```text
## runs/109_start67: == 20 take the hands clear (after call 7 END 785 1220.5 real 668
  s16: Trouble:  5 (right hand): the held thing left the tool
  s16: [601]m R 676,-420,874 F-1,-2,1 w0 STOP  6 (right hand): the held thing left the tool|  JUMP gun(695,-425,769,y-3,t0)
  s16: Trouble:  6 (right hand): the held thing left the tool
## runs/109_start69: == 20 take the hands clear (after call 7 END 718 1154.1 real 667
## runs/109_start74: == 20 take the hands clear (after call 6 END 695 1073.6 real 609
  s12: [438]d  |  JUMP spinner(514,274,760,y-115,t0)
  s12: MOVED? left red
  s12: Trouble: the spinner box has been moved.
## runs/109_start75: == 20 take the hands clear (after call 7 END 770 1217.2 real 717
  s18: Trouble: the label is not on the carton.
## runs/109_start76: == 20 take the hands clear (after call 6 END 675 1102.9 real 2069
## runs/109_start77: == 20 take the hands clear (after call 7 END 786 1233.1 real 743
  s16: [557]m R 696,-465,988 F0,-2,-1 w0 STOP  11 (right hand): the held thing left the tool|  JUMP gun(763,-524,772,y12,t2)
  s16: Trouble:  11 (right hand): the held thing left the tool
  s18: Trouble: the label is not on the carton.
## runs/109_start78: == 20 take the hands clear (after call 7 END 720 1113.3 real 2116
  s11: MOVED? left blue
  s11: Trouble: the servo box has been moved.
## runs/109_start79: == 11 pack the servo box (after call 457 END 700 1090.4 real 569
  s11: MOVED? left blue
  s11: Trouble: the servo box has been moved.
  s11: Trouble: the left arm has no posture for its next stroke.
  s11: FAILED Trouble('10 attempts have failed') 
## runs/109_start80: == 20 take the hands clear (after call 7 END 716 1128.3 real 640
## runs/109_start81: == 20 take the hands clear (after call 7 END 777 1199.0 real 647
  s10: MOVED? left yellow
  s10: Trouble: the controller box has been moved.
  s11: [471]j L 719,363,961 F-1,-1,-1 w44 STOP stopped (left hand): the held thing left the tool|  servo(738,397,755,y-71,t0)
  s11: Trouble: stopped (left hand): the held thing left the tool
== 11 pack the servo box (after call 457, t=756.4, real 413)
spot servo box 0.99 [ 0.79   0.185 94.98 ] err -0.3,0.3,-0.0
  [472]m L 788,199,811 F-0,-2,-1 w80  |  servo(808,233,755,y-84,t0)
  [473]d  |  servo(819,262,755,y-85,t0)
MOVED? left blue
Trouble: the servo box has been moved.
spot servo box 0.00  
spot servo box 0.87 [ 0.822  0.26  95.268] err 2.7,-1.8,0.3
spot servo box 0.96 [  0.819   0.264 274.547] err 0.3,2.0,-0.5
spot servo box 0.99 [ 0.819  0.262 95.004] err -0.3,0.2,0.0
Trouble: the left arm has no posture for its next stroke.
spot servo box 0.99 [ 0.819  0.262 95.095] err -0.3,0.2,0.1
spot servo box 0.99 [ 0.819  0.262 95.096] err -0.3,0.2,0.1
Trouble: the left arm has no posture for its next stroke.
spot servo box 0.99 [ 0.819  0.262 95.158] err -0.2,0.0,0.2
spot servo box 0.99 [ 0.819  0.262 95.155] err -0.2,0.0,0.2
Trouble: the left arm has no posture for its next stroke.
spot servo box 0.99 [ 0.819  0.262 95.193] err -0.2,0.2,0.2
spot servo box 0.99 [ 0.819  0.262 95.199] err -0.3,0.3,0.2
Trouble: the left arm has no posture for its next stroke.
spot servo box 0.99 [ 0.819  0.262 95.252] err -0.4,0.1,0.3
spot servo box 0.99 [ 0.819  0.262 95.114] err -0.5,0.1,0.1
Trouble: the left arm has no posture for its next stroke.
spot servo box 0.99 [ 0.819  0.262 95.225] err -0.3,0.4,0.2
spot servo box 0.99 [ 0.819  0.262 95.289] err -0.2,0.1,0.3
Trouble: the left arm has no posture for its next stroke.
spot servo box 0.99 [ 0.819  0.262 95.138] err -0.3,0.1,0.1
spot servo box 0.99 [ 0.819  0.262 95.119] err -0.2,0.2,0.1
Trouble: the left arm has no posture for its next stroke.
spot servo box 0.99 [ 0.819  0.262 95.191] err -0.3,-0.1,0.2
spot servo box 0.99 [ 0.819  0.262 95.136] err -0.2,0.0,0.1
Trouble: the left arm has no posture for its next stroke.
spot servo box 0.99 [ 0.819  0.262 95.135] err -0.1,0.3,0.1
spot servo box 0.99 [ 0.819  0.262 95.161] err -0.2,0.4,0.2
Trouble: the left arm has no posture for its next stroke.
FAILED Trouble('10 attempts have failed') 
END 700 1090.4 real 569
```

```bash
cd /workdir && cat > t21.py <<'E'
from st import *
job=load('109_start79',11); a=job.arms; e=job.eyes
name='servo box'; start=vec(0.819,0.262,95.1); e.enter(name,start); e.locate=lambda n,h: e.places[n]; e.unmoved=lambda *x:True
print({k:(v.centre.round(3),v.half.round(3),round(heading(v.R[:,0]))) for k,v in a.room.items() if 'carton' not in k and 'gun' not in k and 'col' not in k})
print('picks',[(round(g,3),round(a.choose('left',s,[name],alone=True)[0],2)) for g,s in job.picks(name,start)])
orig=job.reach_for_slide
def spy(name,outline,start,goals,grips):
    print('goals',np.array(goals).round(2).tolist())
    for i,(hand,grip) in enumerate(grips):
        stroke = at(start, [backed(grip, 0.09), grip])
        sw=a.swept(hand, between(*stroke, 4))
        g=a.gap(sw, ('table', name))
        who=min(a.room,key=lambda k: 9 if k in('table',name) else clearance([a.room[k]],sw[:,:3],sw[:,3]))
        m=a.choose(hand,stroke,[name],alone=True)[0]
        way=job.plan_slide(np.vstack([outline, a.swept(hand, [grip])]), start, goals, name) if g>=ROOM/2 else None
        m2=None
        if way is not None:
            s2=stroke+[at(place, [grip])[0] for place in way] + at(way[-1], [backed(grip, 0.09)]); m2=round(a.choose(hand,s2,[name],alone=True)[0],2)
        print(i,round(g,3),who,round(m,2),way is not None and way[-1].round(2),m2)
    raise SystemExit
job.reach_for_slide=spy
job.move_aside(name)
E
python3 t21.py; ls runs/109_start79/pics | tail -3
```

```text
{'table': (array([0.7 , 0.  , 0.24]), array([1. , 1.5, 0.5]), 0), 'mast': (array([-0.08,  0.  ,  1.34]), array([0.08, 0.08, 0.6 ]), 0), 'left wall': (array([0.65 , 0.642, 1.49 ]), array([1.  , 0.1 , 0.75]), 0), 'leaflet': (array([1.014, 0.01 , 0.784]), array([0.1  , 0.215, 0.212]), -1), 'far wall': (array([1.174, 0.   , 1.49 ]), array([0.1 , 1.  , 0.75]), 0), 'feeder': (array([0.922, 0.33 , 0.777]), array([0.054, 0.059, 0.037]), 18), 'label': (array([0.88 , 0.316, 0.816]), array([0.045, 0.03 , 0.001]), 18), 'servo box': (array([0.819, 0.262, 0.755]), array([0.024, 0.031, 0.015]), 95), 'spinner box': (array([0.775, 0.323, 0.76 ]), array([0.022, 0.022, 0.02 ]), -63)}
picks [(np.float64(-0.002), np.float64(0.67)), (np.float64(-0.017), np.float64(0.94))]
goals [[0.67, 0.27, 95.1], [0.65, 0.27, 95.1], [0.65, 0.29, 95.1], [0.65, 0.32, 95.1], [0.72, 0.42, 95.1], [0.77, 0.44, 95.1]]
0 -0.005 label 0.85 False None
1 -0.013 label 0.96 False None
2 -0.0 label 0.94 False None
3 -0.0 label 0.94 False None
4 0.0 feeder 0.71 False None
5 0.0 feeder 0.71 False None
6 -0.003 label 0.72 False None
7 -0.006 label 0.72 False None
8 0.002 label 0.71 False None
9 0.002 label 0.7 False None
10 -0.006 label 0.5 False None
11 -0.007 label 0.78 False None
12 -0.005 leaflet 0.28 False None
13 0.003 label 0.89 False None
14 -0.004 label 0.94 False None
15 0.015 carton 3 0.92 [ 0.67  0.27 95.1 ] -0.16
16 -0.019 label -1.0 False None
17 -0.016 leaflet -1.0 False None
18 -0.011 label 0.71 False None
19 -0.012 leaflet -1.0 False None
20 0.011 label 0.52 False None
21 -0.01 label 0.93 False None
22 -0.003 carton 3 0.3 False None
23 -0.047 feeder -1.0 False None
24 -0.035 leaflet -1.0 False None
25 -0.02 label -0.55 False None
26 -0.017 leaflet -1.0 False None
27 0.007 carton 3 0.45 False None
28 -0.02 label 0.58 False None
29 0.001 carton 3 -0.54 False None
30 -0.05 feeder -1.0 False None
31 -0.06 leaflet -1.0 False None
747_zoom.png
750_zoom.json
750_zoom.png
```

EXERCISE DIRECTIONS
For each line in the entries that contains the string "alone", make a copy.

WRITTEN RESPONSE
print('picks',[(round(g,3),round(a.choose('left',s,[name],alone=True)[0],2)) for g,s in job.picks(name,start)])
        m=a.choose(hand,stroke,[name],alone=True)[0]
            s2=stroke+[at(place, [grip])[0] for place in way] + at(way[-1], [backed(grip, 0.09)]); m2=round(a.choose(hand,s2,[name],alone=True)[0],2)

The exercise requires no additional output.